Coping with PTSD

Five ways to cope with PTSD

How can you cope with PTSD symptoms? We look at five possible strategies.

Post-traumatic stress disorder is caused by witnessing or being part of a frightening or shocking event, and it can affect day-to-day life and productivity. In this article, we discuss a few ways that you can keep its symptoms under control.

Post-traumatic stress disorder (PTSD) is best known as the condition that affects people who have served in the military, and who are therefore most likely to have witnessed a disturbing event on the battlefield.

Yet developing PTSD can be a natural response to any number of distressing experiences, such as sexual abuse, physical assault, accidents, or any type of violence.

Symptoms of PTSD include a heightened state of anxiety — especially accompanied by persistent flashbacks of the traumatic event — sleeplessness, moodiness, and avoidance of places or social situations that might trigger flashbacks.

According to the Anxiety and Depression Association of America (ADAA), 7.7 million adults in the United States live with PTSD, though women are twice as likely as men to develop this condition.

PTSD can last for years, and its symptoms can severely impact overall quality of life. That being the case, it can sometimes be tempting to apply negative coping strategies to deal with symptoms of PTSD.

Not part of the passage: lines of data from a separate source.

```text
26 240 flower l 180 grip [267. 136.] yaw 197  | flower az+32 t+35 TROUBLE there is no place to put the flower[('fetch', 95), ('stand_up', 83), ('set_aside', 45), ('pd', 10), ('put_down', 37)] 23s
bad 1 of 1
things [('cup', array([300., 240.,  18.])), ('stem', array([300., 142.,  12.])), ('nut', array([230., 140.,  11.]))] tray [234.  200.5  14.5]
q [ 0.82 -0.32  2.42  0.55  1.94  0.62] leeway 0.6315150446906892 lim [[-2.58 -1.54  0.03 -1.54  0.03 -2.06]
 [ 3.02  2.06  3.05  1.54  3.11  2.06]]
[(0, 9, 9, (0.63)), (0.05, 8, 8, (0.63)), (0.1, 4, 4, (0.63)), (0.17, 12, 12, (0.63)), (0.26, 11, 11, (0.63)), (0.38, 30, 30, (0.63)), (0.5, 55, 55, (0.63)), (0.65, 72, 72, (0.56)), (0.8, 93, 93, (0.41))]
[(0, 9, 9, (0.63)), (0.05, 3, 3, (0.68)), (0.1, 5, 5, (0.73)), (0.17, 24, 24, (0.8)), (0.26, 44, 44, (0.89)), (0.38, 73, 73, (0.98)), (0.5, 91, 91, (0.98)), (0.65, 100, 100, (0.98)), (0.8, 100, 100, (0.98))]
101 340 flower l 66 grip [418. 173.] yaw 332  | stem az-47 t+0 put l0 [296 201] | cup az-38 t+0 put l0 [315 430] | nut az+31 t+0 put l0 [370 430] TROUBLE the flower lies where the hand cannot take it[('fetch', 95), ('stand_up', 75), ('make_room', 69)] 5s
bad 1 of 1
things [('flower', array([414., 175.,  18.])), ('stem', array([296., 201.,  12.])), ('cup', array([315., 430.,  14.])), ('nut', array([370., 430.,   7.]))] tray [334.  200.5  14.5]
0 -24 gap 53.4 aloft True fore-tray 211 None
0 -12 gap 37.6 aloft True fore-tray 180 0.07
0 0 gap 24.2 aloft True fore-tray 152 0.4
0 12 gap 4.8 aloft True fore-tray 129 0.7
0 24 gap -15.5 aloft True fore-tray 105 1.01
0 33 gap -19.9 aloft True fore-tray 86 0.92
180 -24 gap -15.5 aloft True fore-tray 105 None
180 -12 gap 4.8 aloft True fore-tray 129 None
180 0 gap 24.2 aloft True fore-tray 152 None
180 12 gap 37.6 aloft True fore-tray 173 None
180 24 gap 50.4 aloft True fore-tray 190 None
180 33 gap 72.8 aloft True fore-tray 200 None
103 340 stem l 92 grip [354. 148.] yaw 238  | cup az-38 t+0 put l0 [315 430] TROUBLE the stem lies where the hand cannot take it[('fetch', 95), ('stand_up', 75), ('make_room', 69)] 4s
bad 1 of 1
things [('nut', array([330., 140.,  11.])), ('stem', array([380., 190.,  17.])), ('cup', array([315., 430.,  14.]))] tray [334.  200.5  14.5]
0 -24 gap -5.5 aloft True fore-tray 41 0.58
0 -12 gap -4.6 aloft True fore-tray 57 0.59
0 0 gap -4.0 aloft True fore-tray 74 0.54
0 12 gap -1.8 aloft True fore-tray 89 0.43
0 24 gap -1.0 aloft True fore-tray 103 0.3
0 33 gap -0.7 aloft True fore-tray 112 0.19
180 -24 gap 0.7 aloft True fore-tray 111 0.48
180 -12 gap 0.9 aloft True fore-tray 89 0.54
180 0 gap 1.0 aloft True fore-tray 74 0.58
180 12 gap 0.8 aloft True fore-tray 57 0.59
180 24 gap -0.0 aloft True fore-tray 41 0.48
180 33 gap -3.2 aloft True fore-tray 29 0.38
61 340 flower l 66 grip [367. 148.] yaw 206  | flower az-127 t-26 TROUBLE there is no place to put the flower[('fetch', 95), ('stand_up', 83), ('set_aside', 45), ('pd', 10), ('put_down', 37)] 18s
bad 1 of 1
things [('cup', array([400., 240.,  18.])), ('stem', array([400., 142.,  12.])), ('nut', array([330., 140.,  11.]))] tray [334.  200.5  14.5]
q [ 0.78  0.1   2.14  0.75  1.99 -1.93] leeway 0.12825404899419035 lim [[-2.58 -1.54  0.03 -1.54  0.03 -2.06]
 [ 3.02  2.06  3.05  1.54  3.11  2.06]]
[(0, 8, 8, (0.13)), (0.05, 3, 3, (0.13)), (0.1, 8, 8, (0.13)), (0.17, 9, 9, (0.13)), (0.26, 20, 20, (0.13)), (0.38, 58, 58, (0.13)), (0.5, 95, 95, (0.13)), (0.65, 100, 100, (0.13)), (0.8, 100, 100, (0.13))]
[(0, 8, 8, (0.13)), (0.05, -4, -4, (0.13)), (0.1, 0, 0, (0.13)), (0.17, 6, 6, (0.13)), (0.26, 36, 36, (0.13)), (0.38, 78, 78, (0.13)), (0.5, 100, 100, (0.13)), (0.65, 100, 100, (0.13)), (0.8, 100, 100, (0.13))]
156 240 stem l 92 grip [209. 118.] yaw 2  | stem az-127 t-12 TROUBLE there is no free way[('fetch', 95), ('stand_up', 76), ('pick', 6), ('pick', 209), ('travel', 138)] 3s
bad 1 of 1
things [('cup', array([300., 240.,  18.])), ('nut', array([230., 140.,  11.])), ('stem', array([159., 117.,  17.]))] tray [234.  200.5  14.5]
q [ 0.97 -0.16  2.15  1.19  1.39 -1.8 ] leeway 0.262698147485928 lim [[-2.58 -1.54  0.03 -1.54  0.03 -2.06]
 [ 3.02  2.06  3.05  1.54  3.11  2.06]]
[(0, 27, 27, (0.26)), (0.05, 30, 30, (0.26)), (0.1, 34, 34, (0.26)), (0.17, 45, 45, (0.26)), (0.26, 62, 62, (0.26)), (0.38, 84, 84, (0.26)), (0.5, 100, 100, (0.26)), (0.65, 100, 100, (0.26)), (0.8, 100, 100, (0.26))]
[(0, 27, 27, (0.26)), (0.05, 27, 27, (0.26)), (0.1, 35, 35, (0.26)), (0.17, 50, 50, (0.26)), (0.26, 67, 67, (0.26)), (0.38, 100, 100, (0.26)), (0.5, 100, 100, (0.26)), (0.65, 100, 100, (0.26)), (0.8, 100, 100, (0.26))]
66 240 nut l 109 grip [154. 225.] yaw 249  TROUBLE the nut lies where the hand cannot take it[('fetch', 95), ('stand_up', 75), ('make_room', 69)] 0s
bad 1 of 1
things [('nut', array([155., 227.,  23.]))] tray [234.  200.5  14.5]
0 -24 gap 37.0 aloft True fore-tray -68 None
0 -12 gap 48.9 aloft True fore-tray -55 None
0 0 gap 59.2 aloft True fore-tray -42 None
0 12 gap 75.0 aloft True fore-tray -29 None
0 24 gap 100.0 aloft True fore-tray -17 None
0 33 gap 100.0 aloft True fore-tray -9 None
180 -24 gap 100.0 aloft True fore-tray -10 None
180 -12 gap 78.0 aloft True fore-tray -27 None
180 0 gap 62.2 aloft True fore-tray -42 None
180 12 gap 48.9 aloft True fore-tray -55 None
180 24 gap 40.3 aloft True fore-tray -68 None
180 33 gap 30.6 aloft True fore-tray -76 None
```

Negative coping strategies may seem helpful on the spur of the moment, yet they can easily turn self-destructive in the long-term. These can include resorting to alcohol or recreational drugs to numb your feelings, decrease stress, or quieten your thoughts.

Alcohol and other substances may take the edge off to begin with but can cause addiction if used as a substitute for a proper treatment, such as cognitive behavioral therapy (CBT), which has been recognized as a “safe and effective intervention” for this disorder.

So what are some things you can do, in addition to CBT and any other treatments recommended by your doctor, in order to keep your PTSD symptoms under control? Here are a few approaches you may want to consider.

1. Mindfulness meditation

Increasingly, meditation and mindfulness-based relaxation techniques have been shown to help manage a range of disorders.

Mindfulness meditation-based treatments have been shown to reduce depressive moods and boost self-perception.

review of mindfulness-based treatments for PTSD points to a few therapies that have been found effective in reducing avoidance and self-blame in people diagnosed with the disorder. These are:

  • mindfulness-based stress reduction(MBSR), which is an intensive 8-week program focused on the practice of mindfulness meditation that aims to train people to focus their attention on their breath and learn to avoid getting carried away by intrusive thoughts
  • mindfulness-based cognitive therapy (MBCT), defined as “an adaptation of MBSR,” has a very similar structure but is designed to target depressive moods and negative thoughts, more specifically
  • mindfulness-based exposure therapy, which includes a 16-week non-trauma-focused programthat incorporates MBCT techniques and favors safe and controlled exposure to avoided stimuli, focusing on self-compassion training
  • meditation-relaxation, such as loving-kindness meditation, was also deemed effective in increasing self-compassion and reducing depressive symptoms related to PTSD
  • mantrum repetition practice, which refers to “the silent repeating of a sacred word or phrase,” appears to be effective in targeting anger, hyperarousal, or the state of being constantly on guard, and symptoms of anxiety and depression

2. Regain focus through physical activity

Many people who have been diagnosed with PTSD say that finding an enjoyable physical activity that they can perform regularly has helped them to reduce their levels of stress and cope with their symptoms.

Rebecca Thorne, who was diagnosed with PTSD following childhood trauma, explains how runninghas helped her to cope with the symptoms that were impacting her life.

“I am a runner – and I suffer from [PTSD],” she says. “One of the many things I think about while I’m running, and also when I’m not, is the relationship between the two.”

I embrace running in all weathers […], always with a considerable amount of ascent. As I fight my way up the climbs, I often imagine that the hill is my illness and I am going to slowly and steadily conquer it. Yet it never feels like suffering and, once at the top of the hill, I can reach out and touch the sky.”

Rebecca Thorne

Researchers from Anglia Ruskin University in Cambridge in the United Kingdom found that surfingcan be an effective coping strategy for war veterans diagnosed with PTSD.

According to the team, this sport helps veterans to attain a focused mind state known as “flow,” in which they are so absorbed in the activity they are performing that all other thoughts and emotions are pushed aside.

Dr. Nick Caddick, who was involved with the study, compares this with the effects of mindfulness meditation, just that it is more active. He calls it “a moving form of mindfulness.”

Medical News Today also reported on a study that suggested that Tai chi — a form of martial arts — can help war veterans to manage their PTSD symptoms.